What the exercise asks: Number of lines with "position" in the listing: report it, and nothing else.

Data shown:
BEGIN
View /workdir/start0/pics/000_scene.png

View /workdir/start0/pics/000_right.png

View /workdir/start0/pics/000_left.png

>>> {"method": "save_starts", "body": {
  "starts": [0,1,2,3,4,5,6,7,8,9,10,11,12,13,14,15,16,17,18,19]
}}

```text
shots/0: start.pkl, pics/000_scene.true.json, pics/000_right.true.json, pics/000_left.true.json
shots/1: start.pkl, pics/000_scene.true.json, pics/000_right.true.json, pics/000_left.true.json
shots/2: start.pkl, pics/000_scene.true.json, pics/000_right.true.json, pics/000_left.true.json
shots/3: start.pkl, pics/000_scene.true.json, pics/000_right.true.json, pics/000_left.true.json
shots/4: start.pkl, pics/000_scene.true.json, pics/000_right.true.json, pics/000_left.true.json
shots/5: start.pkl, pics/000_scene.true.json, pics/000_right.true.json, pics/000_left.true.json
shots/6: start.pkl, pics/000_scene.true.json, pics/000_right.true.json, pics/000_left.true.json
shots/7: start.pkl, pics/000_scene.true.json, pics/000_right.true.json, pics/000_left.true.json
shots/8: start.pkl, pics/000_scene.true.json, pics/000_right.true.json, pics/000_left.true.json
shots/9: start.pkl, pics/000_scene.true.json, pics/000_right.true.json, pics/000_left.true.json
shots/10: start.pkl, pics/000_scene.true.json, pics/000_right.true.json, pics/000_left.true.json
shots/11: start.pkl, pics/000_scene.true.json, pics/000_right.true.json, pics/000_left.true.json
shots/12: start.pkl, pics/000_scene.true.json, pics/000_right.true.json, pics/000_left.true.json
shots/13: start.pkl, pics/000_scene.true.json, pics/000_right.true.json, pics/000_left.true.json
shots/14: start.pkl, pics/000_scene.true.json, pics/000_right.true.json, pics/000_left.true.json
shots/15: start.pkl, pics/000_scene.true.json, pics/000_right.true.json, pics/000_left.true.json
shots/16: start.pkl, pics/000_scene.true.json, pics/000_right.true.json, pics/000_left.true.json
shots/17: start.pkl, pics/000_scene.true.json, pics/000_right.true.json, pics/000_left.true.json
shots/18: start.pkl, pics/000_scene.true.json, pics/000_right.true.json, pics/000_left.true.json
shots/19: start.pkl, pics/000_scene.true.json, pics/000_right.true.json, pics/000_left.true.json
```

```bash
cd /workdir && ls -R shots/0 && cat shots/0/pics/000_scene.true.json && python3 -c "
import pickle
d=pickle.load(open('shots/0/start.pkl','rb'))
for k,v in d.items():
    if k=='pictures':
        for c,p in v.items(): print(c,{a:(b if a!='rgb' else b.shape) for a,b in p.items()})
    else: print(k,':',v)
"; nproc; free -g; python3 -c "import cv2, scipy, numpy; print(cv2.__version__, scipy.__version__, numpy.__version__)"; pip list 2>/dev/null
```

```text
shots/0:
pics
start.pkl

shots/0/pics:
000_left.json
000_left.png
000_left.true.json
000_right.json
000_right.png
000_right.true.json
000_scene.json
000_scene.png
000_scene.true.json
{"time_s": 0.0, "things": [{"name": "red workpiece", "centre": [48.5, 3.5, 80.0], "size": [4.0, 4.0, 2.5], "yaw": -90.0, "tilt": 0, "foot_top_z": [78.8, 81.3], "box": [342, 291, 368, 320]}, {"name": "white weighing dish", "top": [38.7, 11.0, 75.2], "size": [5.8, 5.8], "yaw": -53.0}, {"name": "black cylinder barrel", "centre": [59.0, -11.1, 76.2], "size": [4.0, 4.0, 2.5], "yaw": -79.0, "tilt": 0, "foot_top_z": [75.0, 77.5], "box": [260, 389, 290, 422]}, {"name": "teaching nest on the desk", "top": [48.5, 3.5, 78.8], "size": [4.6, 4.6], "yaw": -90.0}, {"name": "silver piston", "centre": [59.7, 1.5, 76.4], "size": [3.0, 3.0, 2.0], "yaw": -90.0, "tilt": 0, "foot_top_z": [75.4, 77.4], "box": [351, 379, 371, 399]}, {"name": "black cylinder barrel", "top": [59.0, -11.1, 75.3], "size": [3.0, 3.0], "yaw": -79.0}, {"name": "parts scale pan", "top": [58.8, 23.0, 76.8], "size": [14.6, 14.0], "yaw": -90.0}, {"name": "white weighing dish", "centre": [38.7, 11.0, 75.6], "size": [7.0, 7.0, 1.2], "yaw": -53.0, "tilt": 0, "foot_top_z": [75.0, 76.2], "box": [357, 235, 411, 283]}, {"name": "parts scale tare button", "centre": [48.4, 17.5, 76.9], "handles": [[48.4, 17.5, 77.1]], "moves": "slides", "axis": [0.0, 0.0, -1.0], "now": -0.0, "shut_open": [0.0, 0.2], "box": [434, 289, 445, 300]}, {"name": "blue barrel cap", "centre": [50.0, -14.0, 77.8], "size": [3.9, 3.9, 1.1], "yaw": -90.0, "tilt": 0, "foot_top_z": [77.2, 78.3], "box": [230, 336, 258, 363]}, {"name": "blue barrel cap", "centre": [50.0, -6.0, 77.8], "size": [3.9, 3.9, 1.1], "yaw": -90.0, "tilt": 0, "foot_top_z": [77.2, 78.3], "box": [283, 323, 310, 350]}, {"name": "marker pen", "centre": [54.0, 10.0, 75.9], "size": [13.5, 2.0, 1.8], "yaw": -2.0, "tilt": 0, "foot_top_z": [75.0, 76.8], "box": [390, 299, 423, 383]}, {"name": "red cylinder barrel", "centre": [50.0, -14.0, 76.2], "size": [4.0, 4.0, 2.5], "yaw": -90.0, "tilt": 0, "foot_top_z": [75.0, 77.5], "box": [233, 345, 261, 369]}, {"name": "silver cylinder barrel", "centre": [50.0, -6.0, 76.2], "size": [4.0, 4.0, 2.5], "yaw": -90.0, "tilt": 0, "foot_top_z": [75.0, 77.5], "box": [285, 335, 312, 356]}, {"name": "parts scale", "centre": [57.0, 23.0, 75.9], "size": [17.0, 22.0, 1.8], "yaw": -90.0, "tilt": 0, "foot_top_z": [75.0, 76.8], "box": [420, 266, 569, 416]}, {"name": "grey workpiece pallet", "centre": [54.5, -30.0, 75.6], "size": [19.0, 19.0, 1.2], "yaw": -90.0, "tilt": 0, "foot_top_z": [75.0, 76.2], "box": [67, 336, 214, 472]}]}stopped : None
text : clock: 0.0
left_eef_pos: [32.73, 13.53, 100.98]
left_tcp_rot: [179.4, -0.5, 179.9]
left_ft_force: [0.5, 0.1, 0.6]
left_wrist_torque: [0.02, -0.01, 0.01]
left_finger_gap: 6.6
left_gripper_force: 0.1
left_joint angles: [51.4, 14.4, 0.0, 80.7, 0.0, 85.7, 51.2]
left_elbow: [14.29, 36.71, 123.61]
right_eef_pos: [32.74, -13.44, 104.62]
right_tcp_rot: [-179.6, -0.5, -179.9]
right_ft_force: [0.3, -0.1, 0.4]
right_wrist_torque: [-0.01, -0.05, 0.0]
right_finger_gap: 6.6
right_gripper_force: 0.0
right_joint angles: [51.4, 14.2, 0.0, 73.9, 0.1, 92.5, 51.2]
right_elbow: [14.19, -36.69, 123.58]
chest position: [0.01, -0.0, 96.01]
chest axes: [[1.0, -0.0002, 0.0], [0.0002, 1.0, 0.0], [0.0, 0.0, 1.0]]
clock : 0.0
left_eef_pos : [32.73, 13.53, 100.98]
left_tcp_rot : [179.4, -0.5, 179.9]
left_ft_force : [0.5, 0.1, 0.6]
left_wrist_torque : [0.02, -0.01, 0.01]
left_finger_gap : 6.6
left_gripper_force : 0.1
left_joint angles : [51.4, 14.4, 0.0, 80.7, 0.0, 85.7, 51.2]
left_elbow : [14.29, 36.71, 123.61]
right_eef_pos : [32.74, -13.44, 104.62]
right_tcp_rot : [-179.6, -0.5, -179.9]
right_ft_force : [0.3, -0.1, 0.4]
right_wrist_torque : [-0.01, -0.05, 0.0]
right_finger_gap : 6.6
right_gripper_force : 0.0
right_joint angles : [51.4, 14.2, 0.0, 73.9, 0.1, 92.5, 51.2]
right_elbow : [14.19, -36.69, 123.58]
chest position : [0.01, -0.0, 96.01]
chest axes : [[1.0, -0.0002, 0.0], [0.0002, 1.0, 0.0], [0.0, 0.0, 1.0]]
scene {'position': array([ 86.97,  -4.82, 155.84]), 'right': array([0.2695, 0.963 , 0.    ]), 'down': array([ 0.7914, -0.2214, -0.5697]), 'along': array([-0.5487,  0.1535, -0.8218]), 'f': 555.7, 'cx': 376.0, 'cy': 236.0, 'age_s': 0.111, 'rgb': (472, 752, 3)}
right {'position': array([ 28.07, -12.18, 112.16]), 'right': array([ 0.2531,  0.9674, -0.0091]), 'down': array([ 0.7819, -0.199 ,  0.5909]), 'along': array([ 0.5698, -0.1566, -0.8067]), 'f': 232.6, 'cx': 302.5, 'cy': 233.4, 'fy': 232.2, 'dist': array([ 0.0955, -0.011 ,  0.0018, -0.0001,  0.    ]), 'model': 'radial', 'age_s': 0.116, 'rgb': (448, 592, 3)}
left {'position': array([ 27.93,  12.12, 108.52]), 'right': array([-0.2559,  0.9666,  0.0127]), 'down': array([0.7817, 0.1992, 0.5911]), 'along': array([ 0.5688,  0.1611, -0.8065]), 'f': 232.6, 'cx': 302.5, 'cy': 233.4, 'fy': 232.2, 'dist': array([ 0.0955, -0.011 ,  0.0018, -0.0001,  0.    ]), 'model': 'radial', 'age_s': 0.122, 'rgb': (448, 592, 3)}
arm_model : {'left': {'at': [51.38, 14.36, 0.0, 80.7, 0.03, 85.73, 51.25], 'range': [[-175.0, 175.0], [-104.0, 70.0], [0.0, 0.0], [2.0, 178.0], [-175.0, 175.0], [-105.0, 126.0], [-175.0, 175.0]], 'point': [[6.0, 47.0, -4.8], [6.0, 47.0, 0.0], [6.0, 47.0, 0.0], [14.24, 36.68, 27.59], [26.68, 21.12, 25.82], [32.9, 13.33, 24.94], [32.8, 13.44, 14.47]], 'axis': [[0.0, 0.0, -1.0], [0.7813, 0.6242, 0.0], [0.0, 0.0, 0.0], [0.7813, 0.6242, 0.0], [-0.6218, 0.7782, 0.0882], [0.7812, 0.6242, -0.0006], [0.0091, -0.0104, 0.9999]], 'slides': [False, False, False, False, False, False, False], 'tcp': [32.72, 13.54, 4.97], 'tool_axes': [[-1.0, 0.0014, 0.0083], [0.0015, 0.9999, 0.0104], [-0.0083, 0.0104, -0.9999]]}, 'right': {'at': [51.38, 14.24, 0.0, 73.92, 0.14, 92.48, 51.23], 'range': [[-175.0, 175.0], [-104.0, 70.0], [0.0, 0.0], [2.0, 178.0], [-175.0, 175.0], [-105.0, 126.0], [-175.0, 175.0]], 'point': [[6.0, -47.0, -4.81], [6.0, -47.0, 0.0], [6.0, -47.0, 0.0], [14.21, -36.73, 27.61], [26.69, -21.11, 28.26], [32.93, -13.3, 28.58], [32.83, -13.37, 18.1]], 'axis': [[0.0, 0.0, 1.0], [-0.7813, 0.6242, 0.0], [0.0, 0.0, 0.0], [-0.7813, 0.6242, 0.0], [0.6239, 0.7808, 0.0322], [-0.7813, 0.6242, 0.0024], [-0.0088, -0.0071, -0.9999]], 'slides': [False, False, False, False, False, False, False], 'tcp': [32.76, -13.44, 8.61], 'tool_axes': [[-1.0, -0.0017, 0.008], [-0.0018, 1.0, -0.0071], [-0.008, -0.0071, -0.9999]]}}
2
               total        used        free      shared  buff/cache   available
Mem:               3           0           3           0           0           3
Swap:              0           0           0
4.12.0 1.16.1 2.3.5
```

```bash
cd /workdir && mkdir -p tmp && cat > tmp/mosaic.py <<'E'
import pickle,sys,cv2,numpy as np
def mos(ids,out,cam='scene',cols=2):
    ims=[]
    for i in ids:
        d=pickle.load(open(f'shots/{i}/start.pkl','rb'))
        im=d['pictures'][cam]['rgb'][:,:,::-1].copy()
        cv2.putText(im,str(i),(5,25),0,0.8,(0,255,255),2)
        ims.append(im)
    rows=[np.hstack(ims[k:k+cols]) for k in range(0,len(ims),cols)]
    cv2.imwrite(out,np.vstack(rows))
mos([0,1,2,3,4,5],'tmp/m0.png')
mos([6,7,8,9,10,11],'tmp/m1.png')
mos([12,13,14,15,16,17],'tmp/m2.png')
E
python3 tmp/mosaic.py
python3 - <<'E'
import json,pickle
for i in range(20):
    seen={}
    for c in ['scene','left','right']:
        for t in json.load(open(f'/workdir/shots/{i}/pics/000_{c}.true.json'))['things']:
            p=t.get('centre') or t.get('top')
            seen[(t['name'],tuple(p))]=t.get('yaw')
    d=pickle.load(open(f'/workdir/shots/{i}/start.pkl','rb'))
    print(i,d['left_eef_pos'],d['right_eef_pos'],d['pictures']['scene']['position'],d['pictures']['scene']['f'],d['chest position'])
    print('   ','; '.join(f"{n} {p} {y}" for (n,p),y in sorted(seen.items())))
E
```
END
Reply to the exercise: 6